– Пойдём лучше ко мне в гости, посмотришь, как я живу, чифиря сейчас глотнём, – затушил Рудольф большим пальцем левой руки папиросу и положил себе в табакерку.
– Ты где пальцы потерял Рудик?
– На прессе, год назад. Зеванул трохи и под прессом оставил их. Кстати меня Рудиком здесь редко кто зовёт, больше Курком или Руфом кличут.
– Нормальная кликуха, а меня по фамилии кличут. Многие думают, что у меня погоняло такое, а я не возражаю. – Беда тяжело вздохнул и тревожно произнёс. – Я вот подельника своего потерял Кадыка, – ты его, наверное, не знаешь, он в футбол мало играл, и то только в юношеской команде. Потом в ДОСАФ пошёл на планериста учиться. В тюрьме слух прошёл, что его за неделю до меня отправили сюда.
– Погоди! Погоди! – а Захар Минин, – тебе же родственником приходится? – спросил Рудик, – он, где сидит?
– С Захаром ясней некуда, он в Соликамске чалится, а вот Кадык должен быть рядом.
– Кадыка я не знаю, но ты не тужи, может он здесь? Ты просто не знаешь. Лагерь большой, около трёх тысяч человек. Здесь затеряться запросто можно, – пытался обнадёжить его Рудольф. – Многие зэки работают в три смены и встречи бывают случайные, как у нас сейчас с тобой произошла.
– Нет его, – уверенно отверг предположение Рудольфа Иван, – был бы здесь, мне давно бы сказали. Я почти все отряды проверил, с первого дня пребывания на зоне.
Пока они шли до барака, Беда обратил внимание, что с Рудольфом многие встречные здороваются и перекидываются на ходу добродушными фразами.

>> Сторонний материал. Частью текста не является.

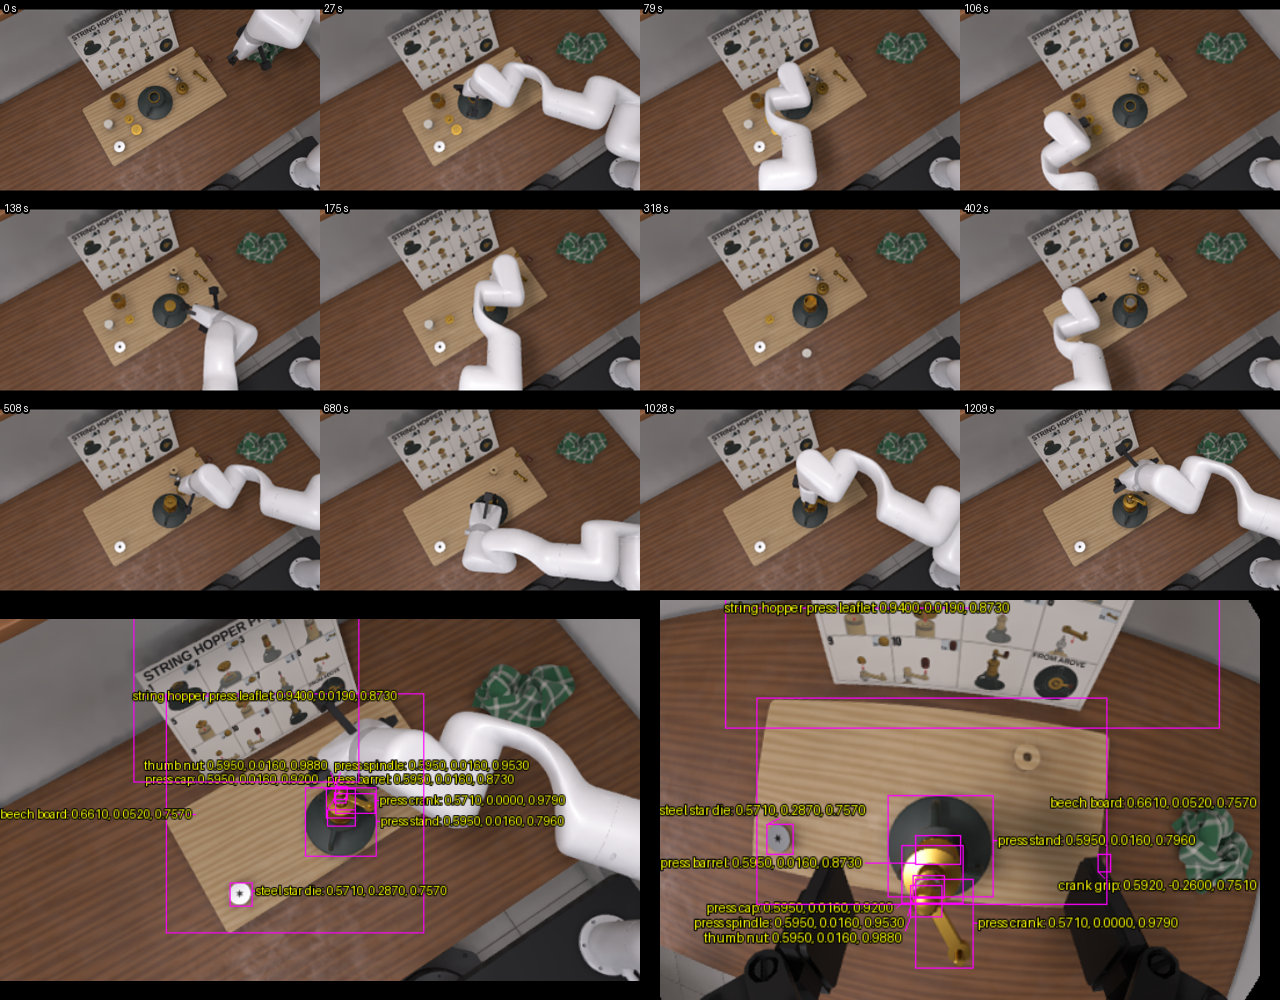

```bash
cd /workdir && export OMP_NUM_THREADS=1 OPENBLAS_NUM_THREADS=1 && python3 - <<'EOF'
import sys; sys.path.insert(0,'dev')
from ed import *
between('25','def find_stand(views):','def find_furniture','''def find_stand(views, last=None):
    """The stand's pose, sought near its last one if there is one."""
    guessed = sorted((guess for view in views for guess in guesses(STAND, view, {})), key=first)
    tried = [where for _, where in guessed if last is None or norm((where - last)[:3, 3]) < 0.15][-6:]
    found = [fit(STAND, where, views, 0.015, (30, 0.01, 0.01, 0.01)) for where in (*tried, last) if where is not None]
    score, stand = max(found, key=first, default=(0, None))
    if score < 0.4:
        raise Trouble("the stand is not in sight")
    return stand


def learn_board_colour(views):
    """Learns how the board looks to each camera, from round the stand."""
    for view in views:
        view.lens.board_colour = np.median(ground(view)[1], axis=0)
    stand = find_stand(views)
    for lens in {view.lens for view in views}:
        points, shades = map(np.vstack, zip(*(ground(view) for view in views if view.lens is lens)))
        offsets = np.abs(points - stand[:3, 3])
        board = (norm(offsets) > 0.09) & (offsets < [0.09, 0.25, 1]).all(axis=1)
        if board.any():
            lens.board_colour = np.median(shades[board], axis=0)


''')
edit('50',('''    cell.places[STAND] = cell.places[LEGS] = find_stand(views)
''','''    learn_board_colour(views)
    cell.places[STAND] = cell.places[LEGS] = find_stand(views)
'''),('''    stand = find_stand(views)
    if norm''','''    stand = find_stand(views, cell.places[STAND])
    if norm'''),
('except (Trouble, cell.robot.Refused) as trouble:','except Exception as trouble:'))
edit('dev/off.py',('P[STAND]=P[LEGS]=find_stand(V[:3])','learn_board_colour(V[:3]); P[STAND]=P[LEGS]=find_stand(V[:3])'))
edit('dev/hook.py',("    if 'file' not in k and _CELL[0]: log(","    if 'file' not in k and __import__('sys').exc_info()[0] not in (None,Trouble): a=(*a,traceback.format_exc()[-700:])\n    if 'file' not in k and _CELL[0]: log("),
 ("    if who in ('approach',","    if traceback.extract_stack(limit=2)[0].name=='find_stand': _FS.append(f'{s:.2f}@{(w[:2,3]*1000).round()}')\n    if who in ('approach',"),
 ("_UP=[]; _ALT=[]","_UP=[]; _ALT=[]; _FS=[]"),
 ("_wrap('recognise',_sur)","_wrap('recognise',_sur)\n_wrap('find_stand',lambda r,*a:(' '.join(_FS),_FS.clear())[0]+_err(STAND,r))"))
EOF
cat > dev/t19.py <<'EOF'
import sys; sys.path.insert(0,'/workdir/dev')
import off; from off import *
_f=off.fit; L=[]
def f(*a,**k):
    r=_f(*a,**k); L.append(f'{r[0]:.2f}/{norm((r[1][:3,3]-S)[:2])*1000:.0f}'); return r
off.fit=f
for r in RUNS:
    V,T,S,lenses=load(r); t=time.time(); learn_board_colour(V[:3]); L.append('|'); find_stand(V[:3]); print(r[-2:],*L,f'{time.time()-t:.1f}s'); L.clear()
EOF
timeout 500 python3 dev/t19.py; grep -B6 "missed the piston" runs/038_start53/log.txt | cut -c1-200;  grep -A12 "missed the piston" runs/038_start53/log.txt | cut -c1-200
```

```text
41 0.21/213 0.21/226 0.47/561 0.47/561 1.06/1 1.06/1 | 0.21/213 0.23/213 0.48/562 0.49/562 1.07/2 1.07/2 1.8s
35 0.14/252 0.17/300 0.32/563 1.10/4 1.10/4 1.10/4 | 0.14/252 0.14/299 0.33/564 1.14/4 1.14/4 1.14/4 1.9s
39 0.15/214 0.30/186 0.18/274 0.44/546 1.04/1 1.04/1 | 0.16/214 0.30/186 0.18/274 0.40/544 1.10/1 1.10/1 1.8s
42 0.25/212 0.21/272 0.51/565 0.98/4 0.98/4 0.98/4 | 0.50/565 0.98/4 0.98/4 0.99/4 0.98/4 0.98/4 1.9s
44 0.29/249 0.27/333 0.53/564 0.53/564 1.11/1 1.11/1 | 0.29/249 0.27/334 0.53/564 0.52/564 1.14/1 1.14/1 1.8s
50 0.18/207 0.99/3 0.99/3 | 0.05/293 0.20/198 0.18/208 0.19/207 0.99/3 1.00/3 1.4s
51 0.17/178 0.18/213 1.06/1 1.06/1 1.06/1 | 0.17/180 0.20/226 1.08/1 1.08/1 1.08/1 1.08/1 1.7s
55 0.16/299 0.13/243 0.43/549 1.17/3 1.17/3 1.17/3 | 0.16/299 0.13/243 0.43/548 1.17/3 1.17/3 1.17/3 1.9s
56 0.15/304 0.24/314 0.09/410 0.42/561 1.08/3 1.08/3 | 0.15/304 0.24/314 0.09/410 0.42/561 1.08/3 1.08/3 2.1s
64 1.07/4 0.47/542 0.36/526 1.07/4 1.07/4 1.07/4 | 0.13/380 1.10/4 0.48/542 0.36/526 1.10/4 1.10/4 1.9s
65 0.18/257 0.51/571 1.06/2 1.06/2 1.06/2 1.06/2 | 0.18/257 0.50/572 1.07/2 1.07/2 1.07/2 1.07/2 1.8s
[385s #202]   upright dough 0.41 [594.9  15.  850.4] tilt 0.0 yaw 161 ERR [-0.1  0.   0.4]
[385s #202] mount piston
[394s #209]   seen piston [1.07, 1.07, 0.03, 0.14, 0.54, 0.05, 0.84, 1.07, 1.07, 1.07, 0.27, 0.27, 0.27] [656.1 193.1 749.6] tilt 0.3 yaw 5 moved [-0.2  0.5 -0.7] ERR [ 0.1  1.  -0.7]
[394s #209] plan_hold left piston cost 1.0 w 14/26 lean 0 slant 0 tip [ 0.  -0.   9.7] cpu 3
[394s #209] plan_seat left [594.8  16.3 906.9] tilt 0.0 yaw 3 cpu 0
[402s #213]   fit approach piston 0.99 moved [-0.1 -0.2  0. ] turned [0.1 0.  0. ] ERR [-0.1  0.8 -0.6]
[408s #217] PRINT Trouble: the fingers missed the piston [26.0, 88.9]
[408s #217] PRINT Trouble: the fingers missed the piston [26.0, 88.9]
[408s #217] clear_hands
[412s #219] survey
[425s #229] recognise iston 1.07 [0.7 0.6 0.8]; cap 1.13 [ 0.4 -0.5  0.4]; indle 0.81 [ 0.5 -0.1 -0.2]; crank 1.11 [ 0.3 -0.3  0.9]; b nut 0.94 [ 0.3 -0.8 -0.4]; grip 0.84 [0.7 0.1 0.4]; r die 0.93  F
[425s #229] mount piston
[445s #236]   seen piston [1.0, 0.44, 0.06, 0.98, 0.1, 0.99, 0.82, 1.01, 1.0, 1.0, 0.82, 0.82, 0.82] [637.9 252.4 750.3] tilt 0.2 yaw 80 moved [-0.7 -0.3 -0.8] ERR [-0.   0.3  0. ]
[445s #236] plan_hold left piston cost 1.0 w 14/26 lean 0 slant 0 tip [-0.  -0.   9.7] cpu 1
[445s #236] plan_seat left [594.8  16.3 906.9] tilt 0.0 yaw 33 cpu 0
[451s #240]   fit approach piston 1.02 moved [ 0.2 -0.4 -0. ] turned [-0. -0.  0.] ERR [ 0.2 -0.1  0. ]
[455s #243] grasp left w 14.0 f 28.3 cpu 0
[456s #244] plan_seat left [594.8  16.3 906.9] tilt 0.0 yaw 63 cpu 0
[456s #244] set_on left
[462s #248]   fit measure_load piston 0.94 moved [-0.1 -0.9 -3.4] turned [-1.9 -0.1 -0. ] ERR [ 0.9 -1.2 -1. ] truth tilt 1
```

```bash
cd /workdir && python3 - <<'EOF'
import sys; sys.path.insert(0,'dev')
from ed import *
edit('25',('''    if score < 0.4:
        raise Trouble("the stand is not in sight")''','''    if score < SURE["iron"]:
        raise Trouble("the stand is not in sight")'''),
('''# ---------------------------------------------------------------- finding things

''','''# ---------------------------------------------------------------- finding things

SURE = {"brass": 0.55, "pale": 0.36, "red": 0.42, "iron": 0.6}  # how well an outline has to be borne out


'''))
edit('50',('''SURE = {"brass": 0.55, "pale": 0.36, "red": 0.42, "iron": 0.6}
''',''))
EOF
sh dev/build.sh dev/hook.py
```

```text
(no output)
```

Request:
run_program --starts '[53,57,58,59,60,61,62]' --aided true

– Вот этот маленький дедушка с приятной улыбкой, – он показал в спину удалявшего от них заключённого в шапке с опущенными ушами, – это ходячая летопись советских карманников. В прошлом знаменитый щипач по кличке «Чужой», гастролировал по всем городам и щипал лопатники у буржуев и торгашей. В войну был в розыске у сыскарей за свои грехи. Но в Харькове, говорят у какого – то немецкого офицера из автомобиля утянул планшетку с важными сведениями для нашей разведки. Его моментально по всем старым хвостам амнистировали. Сейчас на пенсии, но чёрт попутал на старости. Пришёл на приём к врачу и обчистил его карман халата, пока тот его осматривал. Здесь много сидят публичных людей, даже двое бывших генерала есть с большими сроками. За нарушение норм строительства аэродромов они срока свои отбывают. Один генерал за зону выходит без конвоя, прорабом у гражданских строителей работает. Музыкант из оркестра Александра Цфасмана, тоже здесь отбывает. Знаменитый своим сроком и наш земляк дядя Костя с сорок седьмого года сидит, ему двадцать пять лет дали. Сейчас хорошо Хрущёв сделал, – вышка пятнадцать. Этого срока вполне достаточно осознать тяжесть вины любого тяжелейшего преступления.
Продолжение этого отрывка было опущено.